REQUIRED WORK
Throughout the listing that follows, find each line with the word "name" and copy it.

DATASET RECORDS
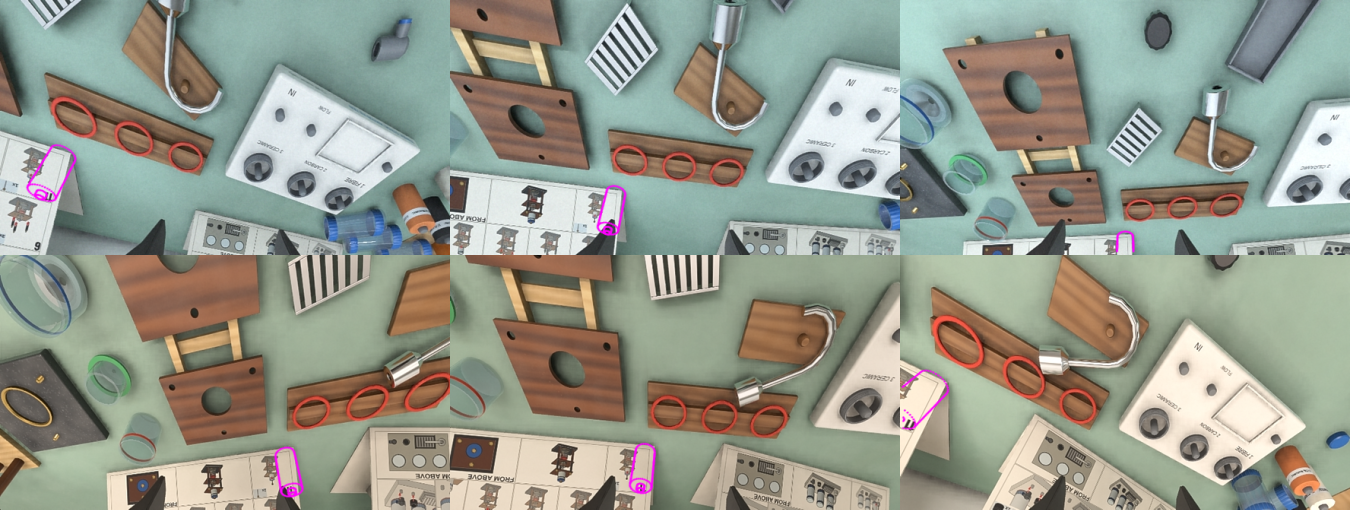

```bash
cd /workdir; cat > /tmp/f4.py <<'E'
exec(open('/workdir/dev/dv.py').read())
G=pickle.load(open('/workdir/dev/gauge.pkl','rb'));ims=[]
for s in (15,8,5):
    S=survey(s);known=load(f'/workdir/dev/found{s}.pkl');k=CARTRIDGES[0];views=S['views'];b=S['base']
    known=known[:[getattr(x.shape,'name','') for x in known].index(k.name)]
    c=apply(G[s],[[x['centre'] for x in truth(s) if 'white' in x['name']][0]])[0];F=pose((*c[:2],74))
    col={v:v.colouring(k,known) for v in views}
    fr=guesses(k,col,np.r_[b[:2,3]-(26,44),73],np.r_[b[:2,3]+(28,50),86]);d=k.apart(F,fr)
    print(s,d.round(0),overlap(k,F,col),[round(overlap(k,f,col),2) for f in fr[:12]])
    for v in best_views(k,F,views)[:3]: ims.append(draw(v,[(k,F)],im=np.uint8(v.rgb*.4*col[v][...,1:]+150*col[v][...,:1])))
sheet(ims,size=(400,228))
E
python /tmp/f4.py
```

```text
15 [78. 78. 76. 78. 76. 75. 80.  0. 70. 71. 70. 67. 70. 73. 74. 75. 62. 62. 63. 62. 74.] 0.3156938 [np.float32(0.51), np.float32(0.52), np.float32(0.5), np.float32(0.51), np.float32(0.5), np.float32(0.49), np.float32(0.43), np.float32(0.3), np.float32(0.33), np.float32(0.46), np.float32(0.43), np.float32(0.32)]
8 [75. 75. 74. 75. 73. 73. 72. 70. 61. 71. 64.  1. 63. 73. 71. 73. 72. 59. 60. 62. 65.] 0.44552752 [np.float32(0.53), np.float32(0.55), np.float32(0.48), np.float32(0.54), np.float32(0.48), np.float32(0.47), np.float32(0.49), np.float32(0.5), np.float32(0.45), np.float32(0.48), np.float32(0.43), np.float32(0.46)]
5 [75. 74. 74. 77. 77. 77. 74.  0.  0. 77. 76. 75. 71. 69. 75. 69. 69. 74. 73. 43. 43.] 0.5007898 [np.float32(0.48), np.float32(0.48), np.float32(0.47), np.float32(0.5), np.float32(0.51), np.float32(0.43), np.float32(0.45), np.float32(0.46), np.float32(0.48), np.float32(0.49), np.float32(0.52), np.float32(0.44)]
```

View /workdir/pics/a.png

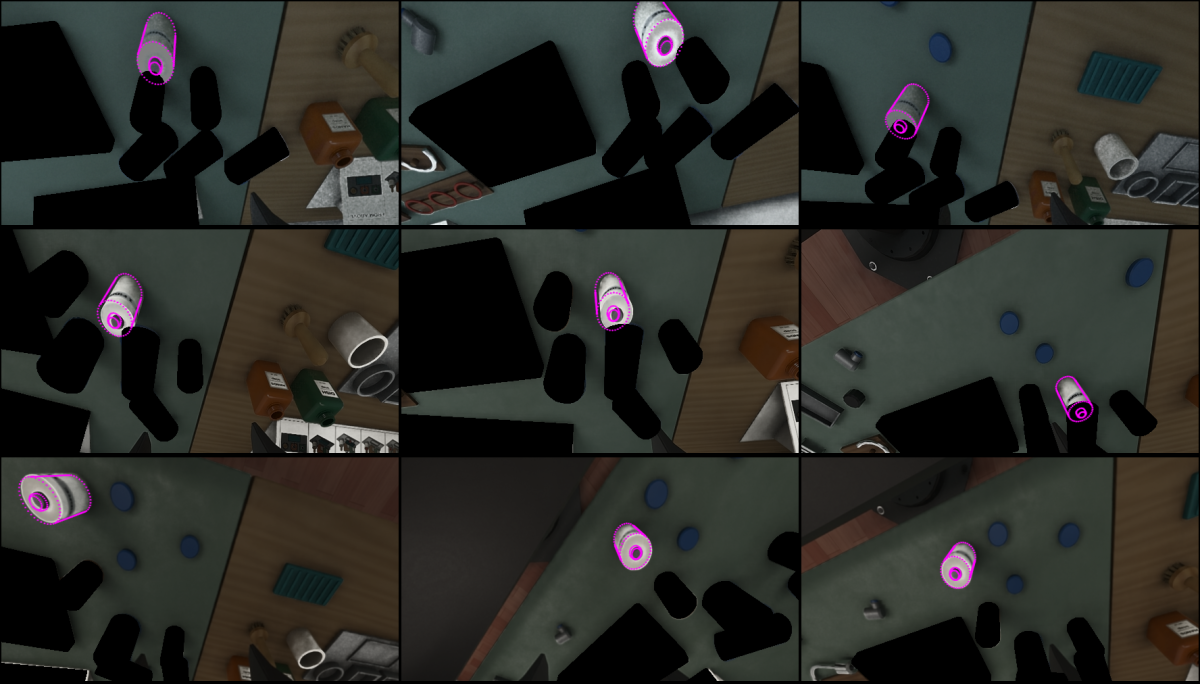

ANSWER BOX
    known=known[:[getattr(x.shape,'name','') for x in known].index(k.name)]
    c=apply(G[s],[[x['centre'] for x in truth(s) if 'white' in x['name']][0]])[0];F=pose((*c[:2],74))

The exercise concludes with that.